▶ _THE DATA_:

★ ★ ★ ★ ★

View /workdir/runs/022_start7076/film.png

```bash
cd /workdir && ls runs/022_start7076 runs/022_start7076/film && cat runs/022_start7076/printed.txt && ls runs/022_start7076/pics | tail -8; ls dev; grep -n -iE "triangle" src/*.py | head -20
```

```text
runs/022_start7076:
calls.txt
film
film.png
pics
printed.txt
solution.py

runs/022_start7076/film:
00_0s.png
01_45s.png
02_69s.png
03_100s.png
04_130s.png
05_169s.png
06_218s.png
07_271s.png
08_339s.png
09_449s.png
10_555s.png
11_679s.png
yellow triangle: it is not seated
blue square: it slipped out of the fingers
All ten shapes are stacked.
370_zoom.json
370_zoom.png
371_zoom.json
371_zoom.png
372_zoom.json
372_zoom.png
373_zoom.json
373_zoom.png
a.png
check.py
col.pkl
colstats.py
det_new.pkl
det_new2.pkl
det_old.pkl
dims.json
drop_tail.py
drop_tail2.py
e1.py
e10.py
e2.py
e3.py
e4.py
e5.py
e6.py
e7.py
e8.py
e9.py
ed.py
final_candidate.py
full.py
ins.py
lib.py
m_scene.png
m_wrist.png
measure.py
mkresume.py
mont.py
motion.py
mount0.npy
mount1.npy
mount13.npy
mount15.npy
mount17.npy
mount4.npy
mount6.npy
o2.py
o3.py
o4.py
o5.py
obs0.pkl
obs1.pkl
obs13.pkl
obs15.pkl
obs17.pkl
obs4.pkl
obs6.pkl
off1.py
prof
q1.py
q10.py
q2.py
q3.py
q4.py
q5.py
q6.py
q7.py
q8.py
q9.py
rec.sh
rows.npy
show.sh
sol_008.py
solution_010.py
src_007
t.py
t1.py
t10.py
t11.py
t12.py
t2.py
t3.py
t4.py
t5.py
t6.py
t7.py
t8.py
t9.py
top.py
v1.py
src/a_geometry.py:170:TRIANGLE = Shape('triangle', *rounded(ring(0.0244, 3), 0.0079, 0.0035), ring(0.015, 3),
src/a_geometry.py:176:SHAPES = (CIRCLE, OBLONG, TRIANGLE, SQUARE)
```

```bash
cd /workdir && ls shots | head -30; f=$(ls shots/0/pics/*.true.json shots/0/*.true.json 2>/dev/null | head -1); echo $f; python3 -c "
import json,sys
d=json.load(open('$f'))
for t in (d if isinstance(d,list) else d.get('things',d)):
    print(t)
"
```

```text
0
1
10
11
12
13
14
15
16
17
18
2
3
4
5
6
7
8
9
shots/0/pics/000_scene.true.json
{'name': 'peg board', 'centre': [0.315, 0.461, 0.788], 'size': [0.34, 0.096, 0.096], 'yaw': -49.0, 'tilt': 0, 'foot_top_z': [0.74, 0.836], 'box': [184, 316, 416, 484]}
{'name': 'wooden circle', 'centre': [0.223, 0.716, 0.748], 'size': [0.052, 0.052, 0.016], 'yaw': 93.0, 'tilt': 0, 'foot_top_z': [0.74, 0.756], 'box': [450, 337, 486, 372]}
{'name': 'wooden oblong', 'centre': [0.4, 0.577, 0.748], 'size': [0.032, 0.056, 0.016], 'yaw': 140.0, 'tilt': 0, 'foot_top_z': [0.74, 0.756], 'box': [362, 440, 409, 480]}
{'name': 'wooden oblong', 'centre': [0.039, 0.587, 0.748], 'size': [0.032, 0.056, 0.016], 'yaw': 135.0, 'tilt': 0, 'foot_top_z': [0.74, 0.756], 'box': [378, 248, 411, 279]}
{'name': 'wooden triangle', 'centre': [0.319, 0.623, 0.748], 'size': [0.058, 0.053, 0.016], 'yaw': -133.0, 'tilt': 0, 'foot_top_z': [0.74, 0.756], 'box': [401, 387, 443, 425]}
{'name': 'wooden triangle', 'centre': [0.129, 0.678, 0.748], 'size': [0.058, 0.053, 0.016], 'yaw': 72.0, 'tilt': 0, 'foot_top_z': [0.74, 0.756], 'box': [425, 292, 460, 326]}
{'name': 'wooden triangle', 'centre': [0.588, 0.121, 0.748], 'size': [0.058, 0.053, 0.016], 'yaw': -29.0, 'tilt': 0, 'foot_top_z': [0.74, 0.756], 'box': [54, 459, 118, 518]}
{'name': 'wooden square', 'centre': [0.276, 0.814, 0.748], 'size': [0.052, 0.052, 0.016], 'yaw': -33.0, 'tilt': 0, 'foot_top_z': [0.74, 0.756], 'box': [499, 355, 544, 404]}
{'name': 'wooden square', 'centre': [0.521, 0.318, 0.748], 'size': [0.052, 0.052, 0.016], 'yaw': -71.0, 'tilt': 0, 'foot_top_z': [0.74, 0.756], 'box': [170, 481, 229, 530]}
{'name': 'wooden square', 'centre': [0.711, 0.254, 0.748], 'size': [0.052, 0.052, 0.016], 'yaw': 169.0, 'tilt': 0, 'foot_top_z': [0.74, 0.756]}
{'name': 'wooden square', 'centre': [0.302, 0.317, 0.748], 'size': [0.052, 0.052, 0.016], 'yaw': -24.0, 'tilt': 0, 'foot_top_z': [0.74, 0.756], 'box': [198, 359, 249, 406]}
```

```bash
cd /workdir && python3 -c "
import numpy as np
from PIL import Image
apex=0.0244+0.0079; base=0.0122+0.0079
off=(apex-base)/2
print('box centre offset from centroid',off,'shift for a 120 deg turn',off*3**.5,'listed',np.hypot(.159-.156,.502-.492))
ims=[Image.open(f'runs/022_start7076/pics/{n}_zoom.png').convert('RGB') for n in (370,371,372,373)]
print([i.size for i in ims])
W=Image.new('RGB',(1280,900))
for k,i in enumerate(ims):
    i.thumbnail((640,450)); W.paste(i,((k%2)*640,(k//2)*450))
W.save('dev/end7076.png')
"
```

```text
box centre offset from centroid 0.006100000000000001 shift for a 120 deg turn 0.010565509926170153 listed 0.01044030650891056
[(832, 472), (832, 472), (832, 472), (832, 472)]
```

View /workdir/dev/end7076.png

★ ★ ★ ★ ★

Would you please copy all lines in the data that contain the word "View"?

View /workdir/runs/022_start7076/film.png
View /workdir/dev/end7076.png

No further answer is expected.